Una mañana de verano de 2026, cuando el sol de la mañana acababa de cubrir los grupos de bambú en la colina de la aldea de Hat (comuna de Hanh Phuc), el reportero fue recibido calurosamente por el Sr. Lo Van Lien, el hijo menor del Sr. Lo Van Khien y la Sra. Lo Thi Uong.
Actualmente director de una escuela internado inter-nivel en el área, el Sr. Lien no oculta su orgullo cada vez que menciona a su familia. Dijo que sus padres tuvieron 18 hijos. Entre ellos, algunas personas fueron adoptadas en la familia cuando las familias eran infértiles. Sin embargo, la gran familia siempre está unida, los hijos y nietos se reúnen en todas las ocasiones de reunión.

La casa sobre pilotes de la familia está construida según la arquitectura tradicional del pueblo Thai. Al recibir a los invitados, el Sr. Khien sonrió amablemente e invitó a una taza de té caliente.
Detrás de la casa, la Sra. Ương está sentada tomando el sol. Después de un derrame cerebral, su salud se deterioró y tuvo que viajar en silla de ruedas.
En su avanzada edad, el Sr. Khien ya no recuerda los nombres completos de sus hijos. Gracias al apoyo del Sr. Lien, la lista de 18 hijos se repitió sucesivamente. Cada persona una línea, la lista se extiende casi por toda una página.
El registro también se interrumpió cuando de vez en cuando el Sr. Lien tenía que volver a preguntarle a su padre sobre el año de nacimiento de cada persona.
Según el Sr. Khien, antes, para las minorías étnicas, tener muchos hijos no era raro. La población es escasa, la vida es estrecha, por lo que muchas familias creen que "tener muchos hijos es para que la casa sea feliz".

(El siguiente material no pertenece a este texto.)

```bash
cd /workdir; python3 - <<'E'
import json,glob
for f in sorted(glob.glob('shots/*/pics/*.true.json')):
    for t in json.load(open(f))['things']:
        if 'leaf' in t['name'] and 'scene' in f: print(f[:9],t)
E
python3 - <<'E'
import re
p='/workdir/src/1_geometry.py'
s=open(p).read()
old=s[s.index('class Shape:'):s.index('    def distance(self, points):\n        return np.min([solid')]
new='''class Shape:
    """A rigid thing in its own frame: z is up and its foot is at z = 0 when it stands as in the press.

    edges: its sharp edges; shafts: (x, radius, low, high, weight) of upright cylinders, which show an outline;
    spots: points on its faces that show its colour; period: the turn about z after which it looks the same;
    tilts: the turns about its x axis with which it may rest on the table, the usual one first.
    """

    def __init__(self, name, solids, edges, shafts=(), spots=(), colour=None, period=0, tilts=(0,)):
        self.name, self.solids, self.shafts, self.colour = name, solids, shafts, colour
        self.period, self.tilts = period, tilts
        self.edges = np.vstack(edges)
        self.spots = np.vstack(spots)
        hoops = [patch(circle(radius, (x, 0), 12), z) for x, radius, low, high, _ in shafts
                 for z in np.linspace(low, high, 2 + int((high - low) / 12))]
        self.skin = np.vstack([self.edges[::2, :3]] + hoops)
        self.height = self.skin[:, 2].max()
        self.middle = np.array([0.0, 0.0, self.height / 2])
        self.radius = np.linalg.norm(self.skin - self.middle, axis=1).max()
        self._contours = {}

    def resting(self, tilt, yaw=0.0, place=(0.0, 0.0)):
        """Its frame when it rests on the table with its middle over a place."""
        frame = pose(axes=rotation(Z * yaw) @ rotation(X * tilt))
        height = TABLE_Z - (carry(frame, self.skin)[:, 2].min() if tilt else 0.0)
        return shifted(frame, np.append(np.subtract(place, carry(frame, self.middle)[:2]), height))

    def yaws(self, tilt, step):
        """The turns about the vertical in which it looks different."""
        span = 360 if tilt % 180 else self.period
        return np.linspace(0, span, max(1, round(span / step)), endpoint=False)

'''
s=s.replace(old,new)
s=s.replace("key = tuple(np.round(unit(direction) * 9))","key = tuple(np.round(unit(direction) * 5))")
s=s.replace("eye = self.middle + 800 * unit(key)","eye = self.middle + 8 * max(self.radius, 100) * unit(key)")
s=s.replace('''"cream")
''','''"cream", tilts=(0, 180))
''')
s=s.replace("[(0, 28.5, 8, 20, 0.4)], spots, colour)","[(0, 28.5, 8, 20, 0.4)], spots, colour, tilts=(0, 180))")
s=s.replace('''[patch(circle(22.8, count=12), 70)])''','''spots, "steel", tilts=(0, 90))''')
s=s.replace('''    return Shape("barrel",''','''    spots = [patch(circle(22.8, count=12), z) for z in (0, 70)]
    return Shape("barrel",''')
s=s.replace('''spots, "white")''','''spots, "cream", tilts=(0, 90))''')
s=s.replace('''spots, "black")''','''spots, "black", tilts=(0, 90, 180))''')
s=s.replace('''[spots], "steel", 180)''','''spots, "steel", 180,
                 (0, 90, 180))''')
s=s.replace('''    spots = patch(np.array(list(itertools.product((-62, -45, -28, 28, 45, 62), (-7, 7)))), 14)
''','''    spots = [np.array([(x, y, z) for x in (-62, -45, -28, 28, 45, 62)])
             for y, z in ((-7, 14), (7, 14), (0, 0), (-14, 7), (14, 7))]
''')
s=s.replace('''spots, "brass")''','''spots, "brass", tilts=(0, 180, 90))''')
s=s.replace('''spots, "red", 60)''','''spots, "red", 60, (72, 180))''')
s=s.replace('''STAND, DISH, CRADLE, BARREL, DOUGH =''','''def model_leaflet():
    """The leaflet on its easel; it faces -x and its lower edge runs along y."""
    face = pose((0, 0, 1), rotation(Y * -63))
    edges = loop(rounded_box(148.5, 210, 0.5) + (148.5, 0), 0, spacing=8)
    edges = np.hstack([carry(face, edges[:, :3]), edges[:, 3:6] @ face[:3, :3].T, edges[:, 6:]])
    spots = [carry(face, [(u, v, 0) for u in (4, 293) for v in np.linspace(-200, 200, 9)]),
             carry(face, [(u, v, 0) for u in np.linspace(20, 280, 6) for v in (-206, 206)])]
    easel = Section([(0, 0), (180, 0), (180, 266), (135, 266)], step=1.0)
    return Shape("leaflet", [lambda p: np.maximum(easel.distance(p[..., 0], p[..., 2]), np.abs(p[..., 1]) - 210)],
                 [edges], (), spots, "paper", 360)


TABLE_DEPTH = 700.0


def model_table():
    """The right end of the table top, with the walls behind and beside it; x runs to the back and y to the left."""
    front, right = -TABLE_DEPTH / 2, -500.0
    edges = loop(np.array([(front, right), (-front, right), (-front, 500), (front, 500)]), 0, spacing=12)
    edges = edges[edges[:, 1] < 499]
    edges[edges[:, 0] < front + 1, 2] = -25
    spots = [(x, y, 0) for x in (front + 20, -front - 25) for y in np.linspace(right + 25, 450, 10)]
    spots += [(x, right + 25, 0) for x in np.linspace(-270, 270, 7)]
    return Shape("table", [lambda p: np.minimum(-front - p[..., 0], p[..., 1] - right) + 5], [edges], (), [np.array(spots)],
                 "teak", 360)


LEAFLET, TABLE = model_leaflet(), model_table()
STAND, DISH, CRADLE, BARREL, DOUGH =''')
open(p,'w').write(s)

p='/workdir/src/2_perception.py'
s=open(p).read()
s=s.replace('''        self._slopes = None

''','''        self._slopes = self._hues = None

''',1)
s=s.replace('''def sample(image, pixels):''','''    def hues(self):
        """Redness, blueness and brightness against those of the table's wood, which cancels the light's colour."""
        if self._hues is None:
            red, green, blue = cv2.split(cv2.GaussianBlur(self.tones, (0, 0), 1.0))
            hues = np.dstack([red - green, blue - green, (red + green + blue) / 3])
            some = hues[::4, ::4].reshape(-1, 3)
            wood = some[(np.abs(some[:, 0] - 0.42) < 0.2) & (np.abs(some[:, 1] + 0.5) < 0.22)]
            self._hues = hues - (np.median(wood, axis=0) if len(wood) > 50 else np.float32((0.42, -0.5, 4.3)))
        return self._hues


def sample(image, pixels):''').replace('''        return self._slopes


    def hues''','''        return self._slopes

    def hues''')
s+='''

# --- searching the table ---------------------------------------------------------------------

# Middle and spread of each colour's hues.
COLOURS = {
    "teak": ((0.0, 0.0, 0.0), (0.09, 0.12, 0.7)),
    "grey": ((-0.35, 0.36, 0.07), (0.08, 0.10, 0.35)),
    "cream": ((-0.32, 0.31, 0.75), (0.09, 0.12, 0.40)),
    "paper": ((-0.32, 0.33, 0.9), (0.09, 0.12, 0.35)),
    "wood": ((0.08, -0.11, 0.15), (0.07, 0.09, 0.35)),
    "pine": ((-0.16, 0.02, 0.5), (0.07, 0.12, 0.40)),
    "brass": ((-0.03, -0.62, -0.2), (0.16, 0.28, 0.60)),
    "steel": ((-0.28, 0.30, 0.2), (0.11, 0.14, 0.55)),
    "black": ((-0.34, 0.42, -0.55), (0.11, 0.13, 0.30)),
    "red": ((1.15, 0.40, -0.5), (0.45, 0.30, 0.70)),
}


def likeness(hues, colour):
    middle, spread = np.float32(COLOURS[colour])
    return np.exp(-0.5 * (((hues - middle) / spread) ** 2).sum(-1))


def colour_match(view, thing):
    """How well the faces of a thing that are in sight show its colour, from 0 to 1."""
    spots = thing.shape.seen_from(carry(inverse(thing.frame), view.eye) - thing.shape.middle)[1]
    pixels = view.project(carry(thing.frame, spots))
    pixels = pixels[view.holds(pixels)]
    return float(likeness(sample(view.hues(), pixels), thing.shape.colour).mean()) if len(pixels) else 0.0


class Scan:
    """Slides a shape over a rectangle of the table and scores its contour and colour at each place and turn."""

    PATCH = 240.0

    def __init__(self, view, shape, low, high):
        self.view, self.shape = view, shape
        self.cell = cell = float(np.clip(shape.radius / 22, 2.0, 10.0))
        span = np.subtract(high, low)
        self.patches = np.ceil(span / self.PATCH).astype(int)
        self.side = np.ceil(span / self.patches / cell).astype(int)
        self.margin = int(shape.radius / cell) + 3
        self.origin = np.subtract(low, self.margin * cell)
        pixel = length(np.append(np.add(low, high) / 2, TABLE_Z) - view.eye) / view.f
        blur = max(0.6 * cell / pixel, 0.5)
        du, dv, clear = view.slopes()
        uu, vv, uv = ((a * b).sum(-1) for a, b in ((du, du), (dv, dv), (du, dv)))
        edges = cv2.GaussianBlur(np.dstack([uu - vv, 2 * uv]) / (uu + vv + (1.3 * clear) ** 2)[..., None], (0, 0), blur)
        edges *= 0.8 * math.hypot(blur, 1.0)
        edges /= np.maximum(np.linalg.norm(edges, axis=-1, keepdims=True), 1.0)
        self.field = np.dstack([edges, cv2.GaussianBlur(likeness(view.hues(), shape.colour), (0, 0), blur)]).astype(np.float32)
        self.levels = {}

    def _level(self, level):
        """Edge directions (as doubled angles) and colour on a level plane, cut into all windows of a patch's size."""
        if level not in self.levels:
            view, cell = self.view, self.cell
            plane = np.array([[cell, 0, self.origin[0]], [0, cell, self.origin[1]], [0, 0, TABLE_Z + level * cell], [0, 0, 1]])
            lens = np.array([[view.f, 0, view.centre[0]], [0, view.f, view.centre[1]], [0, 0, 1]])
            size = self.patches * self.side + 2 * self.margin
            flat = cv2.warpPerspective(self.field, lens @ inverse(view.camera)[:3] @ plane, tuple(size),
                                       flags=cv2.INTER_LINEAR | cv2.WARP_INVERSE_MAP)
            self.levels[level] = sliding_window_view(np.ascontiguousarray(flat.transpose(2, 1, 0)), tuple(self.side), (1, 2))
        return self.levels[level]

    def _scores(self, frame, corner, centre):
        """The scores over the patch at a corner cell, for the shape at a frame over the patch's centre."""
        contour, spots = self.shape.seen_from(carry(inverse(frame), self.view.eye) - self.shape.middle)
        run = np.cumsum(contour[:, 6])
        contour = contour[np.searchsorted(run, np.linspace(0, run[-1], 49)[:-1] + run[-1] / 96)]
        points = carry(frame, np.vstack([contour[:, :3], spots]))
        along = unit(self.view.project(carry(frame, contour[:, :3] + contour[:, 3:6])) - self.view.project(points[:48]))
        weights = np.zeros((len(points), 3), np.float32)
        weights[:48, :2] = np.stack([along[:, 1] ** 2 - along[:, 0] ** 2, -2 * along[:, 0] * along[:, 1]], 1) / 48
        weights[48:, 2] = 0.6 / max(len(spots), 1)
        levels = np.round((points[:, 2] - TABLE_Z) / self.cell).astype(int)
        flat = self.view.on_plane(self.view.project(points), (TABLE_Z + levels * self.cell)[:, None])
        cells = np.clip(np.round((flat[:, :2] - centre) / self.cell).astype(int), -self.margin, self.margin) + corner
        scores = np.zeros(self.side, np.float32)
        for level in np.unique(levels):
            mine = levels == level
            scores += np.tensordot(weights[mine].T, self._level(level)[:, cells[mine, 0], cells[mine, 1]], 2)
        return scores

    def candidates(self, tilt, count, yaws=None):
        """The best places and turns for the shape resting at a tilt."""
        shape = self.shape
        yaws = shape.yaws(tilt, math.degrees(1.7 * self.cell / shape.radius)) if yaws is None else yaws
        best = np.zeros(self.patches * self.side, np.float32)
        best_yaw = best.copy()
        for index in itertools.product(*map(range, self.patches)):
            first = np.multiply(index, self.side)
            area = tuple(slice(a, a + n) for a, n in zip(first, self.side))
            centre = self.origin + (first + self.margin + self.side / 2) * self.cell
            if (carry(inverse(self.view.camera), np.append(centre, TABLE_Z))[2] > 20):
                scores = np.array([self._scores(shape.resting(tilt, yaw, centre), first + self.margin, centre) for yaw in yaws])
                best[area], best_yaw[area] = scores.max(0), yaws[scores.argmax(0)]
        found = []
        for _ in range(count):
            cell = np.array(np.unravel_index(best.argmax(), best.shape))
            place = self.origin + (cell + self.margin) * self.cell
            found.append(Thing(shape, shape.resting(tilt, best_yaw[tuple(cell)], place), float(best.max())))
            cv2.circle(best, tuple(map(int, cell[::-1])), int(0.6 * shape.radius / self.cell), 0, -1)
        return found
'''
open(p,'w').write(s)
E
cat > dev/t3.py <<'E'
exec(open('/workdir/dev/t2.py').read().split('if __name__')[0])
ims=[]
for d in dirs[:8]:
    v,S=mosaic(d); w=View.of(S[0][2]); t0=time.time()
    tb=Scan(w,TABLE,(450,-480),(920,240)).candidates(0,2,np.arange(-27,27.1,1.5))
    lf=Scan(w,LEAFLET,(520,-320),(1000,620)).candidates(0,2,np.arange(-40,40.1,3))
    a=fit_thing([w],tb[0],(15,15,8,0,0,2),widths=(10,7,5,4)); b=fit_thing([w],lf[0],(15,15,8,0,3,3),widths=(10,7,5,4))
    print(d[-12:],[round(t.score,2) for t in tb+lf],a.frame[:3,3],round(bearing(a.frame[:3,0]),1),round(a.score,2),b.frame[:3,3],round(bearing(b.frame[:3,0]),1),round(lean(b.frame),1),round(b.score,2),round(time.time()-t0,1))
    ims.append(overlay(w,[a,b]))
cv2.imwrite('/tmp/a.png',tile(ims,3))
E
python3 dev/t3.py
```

Lo notable es que en el contexto de las dificultades y la escasez en las tierras altas, el Sr. Khien y la Sra. Uong tuvieron hijos continuamente desde que eran muy jóvenes hasta los 49 años. En esos años, el hambre y el frío siempre estuvieron presentes, las condiciones médicas eran limitadas.
En aquellos días era muy difícil, faltaba comida. La gente tenía que aprovechar la parte joven de la papaya, los granos de maíz machacados, incluso cavar ñame en el bosque para comer", compartió el Sr. Lien.
La conversación se interrumpió temporalmente cuando el Sr. Khien recordó su tiempo de trabajo. Nacido en 1933, desde la década de 1950, había aprendido a leer y escribir, participando en la enseñanza de alfabetización en clases populares. Después de eso, trabajó en la localidad y fue admitido en el Partido en 1967.
Durante sus 38 años de trabajo, ocupó muchos cargos como Comandante del Equipo Comunal, Jefe de Policía Comunal, Presidente del Comité Popular Comunal, Secretario del Comité del Partido Comunal de Hanh Phuc y Comuna de Hat Luu. En 1994, se jubiló.
Continuando con la tradición de su padre, los hijos del Sr. Khien crecieron, la mayoría ocupando puestos de liderazgo en la agencia, siendo miembros del partido. Cualquiera que no tenga una educación avanzada también es una persona de prestigio en la comunidad, con hijos exitosos.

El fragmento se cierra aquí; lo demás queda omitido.